Attention Biotech Investors: Mark Your Calendar For These May PDUFA Action Dates

Even amid the thick of earnings season, biotech stocks sway to the din produced by catalytic events, which include PDUFA action dates.

Here's a rundown on the PDUFA dates scheduled for the month of May.

1. Will Second Time Be Charm For Portola?

  • Company: Portola Pharmaceuticals Inc PTLA
  • Type of Application: BLA
  • Candidate: Andexanet alfa
  • Indication: A factor Xa inhibitor (anti-coagulants) reversal agent
  • Date: May 4

The FDA had issued a CRL for the pipeline candidate in August 2016. Following a resubmission, the agency set a revised PDUFA date of Feb. 2, 2018, which was extended by three months to give enough time to parse additional data from the ongoing ANNEXA-4 study.

2. Will FDA Go Against Panel Vote On Lipocine's Testosterone Deficiency Drug?
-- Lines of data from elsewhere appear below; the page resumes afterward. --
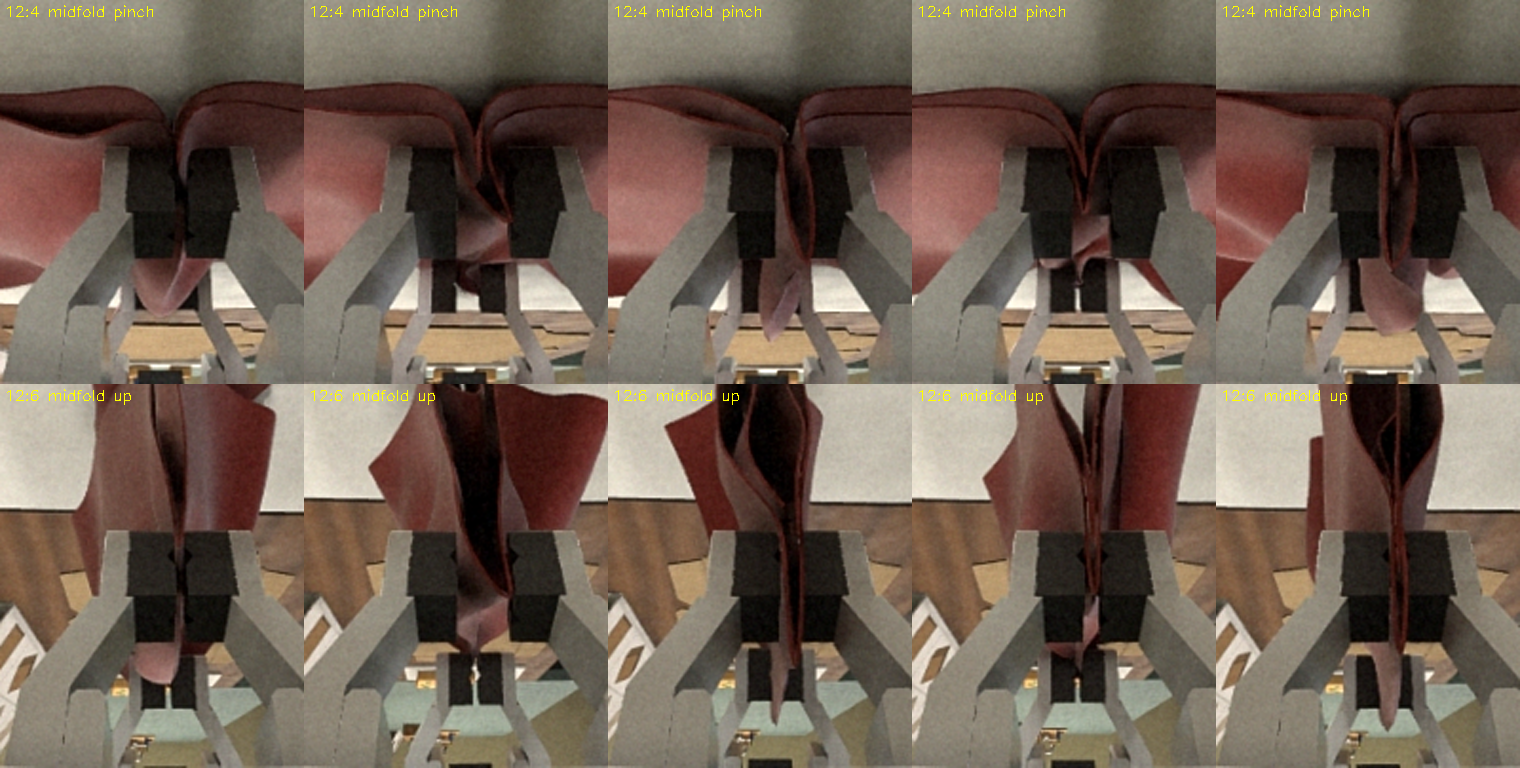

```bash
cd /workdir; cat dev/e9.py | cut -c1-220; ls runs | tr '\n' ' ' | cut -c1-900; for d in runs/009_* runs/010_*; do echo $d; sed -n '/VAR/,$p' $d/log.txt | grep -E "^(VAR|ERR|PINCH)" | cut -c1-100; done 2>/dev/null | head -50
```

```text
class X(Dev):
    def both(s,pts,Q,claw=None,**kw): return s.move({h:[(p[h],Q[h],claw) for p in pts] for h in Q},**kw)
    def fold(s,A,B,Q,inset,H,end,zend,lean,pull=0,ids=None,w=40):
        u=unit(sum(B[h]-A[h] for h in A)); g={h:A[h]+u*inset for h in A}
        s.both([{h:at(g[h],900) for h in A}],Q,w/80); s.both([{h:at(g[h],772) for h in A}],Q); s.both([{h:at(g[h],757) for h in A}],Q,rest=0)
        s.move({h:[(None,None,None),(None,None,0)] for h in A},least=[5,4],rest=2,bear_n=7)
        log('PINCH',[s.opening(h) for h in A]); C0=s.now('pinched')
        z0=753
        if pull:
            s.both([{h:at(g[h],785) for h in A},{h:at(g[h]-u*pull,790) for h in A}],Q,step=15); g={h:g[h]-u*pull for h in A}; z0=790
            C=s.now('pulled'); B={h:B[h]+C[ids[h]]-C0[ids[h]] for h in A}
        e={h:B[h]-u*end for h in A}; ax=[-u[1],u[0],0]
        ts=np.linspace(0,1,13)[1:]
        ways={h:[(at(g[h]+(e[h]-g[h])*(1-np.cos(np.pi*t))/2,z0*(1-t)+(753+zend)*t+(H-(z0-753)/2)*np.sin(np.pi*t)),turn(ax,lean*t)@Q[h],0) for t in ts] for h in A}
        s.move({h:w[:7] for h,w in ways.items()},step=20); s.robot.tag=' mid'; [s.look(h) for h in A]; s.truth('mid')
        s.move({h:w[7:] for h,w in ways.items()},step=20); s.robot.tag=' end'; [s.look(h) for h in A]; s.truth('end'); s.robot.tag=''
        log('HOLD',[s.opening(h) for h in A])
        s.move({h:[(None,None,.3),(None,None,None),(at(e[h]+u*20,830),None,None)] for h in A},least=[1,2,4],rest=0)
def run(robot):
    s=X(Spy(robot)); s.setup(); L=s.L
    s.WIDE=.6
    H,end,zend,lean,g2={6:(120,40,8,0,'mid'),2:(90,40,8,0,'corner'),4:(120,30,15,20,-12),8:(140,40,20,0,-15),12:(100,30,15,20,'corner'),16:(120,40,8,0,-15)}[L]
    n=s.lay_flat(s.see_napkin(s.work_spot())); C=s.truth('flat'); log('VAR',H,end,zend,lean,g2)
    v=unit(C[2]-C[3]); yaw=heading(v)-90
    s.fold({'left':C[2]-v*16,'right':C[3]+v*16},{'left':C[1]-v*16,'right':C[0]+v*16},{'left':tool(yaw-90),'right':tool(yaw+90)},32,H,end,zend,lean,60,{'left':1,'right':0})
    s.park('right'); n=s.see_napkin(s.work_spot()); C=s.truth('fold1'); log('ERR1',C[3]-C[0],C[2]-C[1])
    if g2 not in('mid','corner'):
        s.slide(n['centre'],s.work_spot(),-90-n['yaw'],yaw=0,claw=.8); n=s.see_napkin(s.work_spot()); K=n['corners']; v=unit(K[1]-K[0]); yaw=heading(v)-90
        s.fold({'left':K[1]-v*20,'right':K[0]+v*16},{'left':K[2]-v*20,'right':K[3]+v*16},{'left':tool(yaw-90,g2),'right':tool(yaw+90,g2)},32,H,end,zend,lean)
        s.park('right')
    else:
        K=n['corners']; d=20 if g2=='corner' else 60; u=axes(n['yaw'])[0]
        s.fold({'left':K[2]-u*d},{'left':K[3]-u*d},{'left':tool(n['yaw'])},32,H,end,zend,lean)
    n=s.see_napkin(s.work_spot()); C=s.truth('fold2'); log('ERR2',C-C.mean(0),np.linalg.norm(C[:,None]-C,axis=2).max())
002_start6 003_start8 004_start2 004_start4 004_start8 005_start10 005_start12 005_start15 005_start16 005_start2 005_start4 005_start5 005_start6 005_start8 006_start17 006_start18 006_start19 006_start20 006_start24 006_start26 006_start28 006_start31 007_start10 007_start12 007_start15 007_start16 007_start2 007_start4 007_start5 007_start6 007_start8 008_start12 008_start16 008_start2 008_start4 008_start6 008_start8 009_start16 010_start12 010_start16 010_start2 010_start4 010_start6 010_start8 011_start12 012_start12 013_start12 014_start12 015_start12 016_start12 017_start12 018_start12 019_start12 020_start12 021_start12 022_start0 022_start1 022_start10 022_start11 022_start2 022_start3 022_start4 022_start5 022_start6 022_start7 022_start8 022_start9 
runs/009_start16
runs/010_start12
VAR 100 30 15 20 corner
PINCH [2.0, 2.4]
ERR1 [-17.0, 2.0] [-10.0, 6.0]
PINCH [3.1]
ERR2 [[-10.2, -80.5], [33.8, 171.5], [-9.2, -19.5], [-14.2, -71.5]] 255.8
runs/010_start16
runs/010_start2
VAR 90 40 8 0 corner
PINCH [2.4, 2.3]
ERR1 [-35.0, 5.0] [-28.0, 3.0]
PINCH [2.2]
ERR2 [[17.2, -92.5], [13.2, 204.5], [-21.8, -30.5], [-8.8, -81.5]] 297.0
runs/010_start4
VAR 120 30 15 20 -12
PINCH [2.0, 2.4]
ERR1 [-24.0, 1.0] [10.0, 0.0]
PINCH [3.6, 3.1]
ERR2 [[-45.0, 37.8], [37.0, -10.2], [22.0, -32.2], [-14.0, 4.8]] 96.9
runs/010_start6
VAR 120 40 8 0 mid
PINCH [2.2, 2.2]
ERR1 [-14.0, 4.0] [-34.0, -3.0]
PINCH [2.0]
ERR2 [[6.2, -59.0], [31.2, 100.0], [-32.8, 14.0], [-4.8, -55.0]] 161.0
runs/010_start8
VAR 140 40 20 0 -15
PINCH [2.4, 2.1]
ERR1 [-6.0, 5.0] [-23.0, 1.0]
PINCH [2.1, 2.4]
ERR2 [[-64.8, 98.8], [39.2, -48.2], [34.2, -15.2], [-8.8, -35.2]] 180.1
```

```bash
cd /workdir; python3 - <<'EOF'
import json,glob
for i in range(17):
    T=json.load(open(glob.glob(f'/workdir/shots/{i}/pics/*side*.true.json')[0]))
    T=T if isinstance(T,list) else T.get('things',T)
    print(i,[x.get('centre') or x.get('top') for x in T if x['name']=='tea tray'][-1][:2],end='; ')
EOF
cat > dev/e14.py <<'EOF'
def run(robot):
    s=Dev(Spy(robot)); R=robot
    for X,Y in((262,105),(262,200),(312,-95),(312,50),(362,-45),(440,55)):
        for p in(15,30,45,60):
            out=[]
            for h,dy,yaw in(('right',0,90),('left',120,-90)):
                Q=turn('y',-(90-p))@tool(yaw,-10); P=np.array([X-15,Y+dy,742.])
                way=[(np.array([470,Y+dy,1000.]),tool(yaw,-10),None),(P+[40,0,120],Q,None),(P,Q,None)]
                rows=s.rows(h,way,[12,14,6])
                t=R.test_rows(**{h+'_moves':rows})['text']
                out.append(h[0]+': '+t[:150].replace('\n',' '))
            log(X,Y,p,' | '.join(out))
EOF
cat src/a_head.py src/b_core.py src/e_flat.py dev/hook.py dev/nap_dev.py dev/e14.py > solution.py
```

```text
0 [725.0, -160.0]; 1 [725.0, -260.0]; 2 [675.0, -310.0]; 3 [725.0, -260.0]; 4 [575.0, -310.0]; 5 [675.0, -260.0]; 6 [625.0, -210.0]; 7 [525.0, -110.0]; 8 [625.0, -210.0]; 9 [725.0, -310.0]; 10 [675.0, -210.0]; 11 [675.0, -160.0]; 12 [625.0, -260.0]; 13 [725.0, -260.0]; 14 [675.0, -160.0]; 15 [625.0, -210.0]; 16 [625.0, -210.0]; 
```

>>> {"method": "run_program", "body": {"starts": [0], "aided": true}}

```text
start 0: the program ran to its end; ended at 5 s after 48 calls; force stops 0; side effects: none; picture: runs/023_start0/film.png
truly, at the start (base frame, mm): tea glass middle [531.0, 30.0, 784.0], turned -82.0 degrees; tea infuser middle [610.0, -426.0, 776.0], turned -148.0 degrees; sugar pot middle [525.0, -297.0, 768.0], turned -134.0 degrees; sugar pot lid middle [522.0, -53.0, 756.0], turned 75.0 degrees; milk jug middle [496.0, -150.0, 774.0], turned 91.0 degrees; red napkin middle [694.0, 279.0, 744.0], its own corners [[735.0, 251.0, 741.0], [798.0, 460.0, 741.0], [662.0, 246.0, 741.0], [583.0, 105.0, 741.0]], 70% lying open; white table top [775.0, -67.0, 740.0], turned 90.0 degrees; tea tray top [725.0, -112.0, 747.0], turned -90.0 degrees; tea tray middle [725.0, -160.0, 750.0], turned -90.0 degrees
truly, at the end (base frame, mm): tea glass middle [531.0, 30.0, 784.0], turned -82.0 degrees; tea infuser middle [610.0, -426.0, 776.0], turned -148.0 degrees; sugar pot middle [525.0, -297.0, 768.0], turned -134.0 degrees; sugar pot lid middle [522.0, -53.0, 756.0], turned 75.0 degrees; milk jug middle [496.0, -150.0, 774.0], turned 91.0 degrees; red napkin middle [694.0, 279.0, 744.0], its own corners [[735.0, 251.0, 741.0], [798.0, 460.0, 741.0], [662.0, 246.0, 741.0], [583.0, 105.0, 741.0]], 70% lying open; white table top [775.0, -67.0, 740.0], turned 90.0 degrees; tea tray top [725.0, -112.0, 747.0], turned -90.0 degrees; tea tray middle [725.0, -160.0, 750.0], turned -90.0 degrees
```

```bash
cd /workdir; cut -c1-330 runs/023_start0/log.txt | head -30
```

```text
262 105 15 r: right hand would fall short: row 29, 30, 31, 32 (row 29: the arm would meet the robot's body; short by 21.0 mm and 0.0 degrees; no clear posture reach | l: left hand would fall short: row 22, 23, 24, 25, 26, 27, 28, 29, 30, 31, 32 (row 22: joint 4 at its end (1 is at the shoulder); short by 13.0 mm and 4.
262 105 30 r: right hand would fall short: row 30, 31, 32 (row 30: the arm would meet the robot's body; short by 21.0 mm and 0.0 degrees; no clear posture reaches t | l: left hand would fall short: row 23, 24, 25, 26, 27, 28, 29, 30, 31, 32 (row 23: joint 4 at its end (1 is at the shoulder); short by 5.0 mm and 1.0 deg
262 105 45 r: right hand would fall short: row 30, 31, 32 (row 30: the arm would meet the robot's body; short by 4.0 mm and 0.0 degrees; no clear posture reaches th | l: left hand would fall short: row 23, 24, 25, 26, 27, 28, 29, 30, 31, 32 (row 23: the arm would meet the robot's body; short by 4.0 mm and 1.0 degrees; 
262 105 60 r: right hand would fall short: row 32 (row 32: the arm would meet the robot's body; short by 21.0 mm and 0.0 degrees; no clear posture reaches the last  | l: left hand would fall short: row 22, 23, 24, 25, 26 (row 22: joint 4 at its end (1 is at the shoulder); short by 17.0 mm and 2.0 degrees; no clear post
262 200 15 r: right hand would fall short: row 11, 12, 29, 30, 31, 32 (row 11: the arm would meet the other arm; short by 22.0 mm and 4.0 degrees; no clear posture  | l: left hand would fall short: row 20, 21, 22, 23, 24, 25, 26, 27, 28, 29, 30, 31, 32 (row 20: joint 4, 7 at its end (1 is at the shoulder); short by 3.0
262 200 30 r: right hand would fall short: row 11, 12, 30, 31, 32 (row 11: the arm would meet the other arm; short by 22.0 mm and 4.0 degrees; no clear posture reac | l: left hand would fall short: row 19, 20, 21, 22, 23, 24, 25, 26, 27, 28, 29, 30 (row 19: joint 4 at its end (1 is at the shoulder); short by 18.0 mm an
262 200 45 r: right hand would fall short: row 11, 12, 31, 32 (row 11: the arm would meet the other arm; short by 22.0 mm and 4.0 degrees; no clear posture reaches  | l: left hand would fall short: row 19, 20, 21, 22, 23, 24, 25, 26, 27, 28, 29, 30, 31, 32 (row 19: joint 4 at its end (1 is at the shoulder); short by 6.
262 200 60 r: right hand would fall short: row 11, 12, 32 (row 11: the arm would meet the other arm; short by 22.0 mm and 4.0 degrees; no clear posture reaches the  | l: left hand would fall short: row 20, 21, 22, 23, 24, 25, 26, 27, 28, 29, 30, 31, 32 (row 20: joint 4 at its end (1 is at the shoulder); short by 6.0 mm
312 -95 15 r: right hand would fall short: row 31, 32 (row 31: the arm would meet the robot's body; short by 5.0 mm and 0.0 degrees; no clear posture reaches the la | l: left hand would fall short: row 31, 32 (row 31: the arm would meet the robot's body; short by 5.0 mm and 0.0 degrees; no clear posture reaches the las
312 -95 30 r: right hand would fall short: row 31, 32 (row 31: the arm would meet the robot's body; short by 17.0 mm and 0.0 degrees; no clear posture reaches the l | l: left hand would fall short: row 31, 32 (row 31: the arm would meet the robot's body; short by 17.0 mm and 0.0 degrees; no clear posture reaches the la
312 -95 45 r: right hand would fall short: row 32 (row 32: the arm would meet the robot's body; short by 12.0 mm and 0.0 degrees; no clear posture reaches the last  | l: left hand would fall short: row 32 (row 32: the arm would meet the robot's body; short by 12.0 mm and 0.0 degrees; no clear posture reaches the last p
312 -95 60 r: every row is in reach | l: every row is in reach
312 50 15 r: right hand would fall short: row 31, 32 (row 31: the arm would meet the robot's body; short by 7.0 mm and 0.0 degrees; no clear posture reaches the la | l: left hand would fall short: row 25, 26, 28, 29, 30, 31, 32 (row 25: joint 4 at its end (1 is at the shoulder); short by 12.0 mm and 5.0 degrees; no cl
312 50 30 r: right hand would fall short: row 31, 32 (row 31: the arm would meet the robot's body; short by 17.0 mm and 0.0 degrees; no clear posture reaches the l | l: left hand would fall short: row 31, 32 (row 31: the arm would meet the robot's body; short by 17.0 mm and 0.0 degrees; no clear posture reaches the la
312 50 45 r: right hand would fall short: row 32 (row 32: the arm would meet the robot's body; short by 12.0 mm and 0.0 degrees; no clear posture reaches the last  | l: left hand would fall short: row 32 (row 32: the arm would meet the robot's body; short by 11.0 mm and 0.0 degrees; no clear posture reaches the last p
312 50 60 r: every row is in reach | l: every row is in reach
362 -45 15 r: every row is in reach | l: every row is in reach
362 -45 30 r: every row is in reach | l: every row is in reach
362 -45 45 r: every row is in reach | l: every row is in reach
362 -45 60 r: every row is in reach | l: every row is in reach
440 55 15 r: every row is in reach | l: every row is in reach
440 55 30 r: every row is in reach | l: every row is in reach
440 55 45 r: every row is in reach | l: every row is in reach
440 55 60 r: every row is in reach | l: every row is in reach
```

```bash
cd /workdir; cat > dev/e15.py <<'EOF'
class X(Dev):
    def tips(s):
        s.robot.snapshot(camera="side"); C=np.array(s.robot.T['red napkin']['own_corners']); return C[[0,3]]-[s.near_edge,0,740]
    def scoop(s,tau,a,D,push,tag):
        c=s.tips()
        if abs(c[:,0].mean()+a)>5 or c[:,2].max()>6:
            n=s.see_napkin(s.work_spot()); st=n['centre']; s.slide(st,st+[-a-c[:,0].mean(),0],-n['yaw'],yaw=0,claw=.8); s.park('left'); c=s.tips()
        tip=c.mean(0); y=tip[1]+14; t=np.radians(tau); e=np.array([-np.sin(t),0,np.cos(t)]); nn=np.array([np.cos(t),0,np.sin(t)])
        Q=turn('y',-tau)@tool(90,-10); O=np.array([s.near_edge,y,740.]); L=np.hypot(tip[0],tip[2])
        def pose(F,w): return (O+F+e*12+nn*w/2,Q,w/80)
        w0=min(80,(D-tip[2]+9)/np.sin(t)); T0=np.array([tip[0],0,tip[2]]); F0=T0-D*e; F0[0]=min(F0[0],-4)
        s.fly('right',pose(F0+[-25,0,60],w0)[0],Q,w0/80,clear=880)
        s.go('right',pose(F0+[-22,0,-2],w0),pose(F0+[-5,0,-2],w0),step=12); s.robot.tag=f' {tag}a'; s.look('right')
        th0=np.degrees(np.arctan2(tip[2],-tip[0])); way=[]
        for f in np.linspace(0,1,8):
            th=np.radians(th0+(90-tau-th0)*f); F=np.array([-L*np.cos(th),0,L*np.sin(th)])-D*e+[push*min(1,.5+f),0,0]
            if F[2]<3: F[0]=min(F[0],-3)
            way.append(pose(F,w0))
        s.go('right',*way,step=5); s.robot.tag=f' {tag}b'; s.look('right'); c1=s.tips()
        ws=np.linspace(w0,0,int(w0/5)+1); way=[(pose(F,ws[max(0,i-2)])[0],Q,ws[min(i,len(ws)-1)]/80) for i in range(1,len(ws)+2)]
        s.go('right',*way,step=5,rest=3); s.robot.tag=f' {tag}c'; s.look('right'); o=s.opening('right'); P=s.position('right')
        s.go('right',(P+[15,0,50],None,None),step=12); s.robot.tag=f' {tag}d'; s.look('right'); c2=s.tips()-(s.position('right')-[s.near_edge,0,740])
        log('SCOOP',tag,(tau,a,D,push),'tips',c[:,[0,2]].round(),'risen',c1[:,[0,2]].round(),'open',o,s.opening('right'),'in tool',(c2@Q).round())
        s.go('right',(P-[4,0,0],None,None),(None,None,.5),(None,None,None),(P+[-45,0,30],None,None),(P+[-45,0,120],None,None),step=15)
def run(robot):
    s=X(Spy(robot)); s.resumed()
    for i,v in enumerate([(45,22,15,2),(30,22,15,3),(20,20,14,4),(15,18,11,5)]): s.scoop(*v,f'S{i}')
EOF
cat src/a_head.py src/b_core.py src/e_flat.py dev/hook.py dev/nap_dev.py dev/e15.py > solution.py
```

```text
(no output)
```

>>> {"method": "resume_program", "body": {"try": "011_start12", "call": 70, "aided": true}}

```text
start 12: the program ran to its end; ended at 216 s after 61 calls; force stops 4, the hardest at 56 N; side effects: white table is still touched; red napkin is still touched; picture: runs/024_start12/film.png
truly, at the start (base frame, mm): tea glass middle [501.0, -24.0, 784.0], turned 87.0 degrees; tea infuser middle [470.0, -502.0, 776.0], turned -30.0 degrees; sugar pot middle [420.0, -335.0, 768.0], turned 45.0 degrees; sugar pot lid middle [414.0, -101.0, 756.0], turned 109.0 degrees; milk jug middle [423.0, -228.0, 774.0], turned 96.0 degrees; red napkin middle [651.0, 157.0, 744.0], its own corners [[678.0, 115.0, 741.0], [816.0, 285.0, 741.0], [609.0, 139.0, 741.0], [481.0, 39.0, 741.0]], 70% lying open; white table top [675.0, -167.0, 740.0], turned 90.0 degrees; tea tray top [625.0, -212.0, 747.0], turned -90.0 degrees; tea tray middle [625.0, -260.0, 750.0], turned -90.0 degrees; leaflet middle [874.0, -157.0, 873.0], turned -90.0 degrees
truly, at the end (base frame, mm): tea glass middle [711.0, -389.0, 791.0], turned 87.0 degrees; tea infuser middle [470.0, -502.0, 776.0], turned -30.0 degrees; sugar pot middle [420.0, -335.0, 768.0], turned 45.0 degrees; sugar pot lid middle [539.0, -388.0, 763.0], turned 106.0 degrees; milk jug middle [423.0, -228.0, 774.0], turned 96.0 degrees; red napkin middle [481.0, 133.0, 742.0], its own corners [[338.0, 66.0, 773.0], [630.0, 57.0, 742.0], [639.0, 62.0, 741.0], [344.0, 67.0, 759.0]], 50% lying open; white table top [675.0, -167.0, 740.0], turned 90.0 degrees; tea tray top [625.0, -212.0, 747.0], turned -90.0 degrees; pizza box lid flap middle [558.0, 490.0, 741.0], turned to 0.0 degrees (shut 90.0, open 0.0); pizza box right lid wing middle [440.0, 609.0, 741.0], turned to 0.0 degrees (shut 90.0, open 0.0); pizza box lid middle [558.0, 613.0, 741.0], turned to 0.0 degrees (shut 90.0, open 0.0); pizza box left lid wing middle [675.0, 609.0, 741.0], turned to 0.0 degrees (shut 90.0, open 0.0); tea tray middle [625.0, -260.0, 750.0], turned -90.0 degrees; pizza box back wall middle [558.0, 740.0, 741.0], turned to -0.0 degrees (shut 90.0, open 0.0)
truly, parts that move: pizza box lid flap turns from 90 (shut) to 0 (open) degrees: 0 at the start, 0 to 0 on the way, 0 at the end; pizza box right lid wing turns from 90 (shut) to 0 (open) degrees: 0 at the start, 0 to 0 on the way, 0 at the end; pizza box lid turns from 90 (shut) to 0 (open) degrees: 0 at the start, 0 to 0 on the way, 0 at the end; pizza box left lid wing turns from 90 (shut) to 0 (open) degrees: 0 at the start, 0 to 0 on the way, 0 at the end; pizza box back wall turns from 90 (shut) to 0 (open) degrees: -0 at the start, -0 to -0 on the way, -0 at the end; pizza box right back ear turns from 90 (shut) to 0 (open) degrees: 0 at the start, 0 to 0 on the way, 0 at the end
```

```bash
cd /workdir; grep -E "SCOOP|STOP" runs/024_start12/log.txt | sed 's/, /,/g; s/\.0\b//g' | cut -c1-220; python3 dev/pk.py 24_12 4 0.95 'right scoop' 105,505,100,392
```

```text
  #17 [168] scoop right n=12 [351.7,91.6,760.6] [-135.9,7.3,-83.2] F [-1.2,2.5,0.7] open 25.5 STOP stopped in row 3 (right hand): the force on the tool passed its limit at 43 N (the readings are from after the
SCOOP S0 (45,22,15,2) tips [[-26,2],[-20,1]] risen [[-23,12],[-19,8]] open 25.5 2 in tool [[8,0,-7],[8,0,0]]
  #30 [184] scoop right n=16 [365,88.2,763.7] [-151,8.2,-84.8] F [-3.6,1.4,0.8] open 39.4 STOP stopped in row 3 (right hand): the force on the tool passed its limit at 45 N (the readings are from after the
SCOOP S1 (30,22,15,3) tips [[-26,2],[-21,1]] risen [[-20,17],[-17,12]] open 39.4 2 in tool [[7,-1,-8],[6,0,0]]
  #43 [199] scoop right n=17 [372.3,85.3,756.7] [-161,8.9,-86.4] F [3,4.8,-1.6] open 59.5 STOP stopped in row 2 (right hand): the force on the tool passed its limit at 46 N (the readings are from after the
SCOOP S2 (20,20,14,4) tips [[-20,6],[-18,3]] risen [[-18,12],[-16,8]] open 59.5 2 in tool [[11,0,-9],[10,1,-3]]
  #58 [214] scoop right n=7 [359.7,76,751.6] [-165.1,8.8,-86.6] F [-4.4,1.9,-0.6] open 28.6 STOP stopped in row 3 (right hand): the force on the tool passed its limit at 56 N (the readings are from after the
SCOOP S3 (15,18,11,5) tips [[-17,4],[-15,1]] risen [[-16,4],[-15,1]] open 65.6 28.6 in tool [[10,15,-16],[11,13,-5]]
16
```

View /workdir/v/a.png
  • Company: Lipocine Inc LPCN
  • Type of Application: NDA
  • Candidate: Tlando (LPCN 1021)
  • Indication: conditions associated with a deficiency of endogenous testosterone, aka hypogonadism
  • Date: May 8

The regulatory path for this testosterone replacement therapy has been rocky, as the FDA issued a CRL in June 2016, requesting additional information related to the dosing algorithm for the proposed label. Following a resubmission, the FDA accepted the application as a complete response and set a new PDUFA goal date of Feb. 8, which was subsequently extended by three months.

The company suffered another setback as an FDA panel, which met in January, voted 13-6 against the benefit/risk profile of Tlando.

3. Valeant Seeks FDA Clearance For Bowel Cleaning Drug

  • Company: Valeant Pharmaceuticals Intl Inc VRX
  • Type of Application: NDA
  • Candidate: Plenvu,code named NER1006
  • Indication: bowel cleansing
  • Date: May 13

The FDA had accepted the NDA filed by Salix Pharma, which has since then been acquired by Valeant, in July 2017. In February, Salix said the FDA has extended the review period by three months.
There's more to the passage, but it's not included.